Estate planning is not always an easy topic to discuss, especially with your children. However, there are some great reasons to have your children involved in the process. Doing so can go a long way to help avoid any discrepancies and confusion in the future.
Below, you can find a few of the top reasons that you should sit down and have a discussion now with your children about your estate plan.
Avoid surprises with your distribution choices
We have all seen high-profile cases where distribution of assets and funds creates chaos within the body of the family. This is your chance to be clear and concise about your intentions as to who will receive what and why.
The last thing you want is to reawaken old rivalries because there is no discernment as to why one sibling received one thing versus another. This is the time to hash out any misunderstandings and give your children – as well as yourself – an opportunity to speak openly on what could be a very touchy subject.

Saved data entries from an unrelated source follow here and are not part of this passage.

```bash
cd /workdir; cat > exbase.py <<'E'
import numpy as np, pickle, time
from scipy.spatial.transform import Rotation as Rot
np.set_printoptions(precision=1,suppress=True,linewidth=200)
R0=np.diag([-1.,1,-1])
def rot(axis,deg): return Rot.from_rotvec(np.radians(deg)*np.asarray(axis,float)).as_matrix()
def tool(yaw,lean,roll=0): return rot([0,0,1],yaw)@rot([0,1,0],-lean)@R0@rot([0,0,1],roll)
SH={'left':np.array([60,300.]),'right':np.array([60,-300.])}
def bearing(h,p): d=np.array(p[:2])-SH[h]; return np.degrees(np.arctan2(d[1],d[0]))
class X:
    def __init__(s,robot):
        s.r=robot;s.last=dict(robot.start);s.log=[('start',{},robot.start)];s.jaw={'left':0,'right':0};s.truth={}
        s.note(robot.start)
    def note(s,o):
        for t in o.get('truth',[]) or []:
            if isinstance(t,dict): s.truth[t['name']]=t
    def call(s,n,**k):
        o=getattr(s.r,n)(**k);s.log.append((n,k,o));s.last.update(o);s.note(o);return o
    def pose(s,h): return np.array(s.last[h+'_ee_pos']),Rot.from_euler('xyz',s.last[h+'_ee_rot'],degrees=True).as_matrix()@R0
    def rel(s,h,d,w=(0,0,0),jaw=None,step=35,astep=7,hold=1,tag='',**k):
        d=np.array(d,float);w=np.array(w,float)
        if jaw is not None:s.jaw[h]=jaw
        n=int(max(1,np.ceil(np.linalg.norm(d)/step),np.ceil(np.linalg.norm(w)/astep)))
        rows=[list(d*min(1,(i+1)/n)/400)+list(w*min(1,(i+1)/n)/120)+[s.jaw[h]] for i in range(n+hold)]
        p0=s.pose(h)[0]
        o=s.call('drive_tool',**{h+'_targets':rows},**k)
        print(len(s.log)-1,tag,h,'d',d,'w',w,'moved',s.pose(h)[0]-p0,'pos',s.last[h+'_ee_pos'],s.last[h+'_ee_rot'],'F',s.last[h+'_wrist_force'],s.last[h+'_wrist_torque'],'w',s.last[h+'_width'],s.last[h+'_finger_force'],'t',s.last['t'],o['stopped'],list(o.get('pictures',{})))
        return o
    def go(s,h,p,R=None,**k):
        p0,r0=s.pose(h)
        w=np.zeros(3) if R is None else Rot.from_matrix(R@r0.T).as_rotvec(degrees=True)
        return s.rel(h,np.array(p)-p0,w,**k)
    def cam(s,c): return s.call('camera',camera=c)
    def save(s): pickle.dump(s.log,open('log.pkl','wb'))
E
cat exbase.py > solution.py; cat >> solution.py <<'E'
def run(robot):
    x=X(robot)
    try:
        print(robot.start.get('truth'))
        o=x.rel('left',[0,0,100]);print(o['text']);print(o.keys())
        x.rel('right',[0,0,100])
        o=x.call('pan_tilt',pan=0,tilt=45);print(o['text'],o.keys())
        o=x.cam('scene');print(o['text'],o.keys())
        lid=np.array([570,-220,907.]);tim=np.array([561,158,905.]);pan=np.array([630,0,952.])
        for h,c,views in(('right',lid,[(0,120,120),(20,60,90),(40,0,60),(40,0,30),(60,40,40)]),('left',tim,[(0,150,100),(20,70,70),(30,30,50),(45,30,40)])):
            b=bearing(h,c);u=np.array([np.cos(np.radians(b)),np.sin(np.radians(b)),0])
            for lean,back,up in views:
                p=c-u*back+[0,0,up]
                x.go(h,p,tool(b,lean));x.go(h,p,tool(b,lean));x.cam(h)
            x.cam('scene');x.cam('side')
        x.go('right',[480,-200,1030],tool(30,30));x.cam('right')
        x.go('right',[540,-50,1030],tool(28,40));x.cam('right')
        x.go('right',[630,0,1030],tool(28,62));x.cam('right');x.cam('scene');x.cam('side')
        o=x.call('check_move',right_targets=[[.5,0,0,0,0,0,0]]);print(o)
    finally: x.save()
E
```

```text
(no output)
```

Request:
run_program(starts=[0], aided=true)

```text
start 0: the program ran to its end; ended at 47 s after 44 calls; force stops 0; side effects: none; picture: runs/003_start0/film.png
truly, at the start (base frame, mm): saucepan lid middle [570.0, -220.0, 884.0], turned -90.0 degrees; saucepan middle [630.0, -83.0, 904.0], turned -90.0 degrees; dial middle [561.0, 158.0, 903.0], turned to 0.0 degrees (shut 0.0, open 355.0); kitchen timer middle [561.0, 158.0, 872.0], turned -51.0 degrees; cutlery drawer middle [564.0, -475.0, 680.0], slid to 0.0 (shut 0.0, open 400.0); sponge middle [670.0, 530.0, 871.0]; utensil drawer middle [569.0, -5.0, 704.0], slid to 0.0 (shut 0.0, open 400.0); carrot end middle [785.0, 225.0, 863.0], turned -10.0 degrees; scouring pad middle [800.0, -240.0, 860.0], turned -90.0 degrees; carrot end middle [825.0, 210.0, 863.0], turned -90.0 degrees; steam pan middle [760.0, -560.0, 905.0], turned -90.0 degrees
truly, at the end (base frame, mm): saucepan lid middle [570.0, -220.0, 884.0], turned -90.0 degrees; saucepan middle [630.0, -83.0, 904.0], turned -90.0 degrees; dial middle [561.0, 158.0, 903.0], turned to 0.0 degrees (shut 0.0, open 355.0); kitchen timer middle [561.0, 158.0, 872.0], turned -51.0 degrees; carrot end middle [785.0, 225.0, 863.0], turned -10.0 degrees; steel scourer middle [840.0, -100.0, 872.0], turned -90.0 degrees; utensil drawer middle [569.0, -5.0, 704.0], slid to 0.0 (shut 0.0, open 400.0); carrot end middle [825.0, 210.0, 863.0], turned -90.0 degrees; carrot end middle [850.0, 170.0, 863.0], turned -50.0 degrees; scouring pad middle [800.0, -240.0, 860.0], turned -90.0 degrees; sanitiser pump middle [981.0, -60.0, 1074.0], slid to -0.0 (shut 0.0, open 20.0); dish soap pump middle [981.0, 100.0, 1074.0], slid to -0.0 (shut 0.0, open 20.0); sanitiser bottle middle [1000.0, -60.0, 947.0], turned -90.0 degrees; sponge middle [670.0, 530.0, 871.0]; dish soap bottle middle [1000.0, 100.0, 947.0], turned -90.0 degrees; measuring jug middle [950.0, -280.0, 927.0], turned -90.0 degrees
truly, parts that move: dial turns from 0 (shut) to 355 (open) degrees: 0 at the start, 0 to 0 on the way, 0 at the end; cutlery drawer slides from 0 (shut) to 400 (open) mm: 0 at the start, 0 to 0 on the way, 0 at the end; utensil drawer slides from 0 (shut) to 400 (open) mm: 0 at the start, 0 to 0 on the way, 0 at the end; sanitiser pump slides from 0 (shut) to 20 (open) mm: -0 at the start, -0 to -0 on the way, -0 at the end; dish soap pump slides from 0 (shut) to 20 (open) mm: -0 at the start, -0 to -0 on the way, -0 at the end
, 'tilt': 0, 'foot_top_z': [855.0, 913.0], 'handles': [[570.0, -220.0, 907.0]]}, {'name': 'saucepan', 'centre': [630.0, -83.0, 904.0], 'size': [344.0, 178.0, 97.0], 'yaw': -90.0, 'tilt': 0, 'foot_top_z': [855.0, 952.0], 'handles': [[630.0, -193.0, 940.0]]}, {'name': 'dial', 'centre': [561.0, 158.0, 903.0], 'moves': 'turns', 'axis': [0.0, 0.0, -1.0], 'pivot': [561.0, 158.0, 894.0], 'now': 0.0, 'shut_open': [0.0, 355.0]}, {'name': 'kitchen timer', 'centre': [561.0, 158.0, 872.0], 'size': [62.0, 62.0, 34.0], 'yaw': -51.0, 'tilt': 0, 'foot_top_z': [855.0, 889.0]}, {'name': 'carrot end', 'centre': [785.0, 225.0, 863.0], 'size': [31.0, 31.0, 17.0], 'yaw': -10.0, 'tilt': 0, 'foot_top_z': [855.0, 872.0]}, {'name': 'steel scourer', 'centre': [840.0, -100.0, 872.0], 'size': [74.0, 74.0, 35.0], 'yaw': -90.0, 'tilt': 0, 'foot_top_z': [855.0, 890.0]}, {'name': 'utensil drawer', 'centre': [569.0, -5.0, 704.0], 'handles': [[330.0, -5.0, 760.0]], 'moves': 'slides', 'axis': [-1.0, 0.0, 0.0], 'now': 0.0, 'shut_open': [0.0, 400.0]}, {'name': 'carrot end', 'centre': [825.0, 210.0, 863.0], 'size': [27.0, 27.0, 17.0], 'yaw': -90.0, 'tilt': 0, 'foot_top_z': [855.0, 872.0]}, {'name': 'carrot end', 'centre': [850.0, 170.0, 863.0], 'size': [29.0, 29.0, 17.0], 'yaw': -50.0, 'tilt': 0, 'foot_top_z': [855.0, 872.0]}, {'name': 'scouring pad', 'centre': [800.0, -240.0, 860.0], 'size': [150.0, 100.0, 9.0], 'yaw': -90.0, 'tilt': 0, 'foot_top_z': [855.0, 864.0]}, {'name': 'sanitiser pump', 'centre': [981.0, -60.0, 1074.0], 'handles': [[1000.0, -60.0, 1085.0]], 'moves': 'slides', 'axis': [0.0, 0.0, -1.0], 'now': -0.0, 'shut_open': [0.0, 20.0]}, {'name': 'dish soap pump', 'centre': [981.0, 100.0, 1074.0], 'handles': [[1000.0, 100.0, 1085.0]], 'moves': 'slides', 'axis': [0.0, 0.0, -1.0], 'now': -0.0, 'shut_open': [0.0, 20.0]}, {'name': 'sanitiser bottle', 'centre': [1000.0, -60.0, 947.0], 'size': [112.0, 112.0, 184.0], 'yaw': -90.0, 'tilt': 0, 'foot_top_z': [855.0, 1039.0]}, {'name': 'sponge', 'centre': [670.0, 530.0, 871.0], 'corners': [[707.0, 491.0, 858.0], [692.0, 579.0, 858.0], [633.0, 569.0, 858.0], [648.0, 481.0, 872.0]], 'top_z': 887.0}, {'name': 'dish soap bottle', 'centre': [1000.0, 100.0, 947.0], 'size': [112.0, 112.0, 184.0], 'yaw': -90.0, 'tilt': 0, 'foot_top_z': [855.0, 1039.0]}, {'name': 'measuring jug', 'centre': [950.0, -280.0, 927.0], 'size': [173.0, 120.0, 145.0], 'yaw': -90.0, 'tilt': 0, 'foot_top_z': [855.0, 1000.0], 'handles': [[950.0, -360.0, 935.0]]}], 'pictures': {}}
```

Get input from your children
You may think that you know what is best when it comes to defining the way that funds, assets and businesses may be distributed, but when you allow your children to have input in the process, you may find that they think differently.
Perhaps you wished to pass on the bulk of your business to your eldest child, but your business has never been their passion and they would prefer to move on.
You have now created a chance to redefine what may work better in the end between your children and grandchildren. For example, you may decide to leave stocks and other proportionate business assets in lieu of the business itself.
This can leave you with a better sense of satisfaction in knowing that you were able to gain valuable knowledge in making things less stress-free for everyone in the end. After all, this is the goal.
Possible tax breaks
Dependent on the size of the estate in question, taxes can become a major expense. If this is the case, you might want to consider making lifetime gifts now to prevent having to pay outrageous estate taxes later. There are tax breaks that are in place for gifts and the breaks are even more considerable when passing gifts to a spouse.
Current tax laws allow gift amounts of just over $5 million to be transferred, during life or death. If the assets that have been transferred as a gift appreciate in value after your death, there will be no gift tax owed as a result. Thus, if your estate is sizable, this can become a good discussion.
Morbid as these conversations may seem in theory, having them now will help alleviate much anguish in the end. It also will grant you the opportunity to adjust any expectations that children may have had in your estate and how the assets would be doled out upon your passing. Having the open forum promotes a good, healthy family balance and answers many questions that may have gone unanswered otherwise.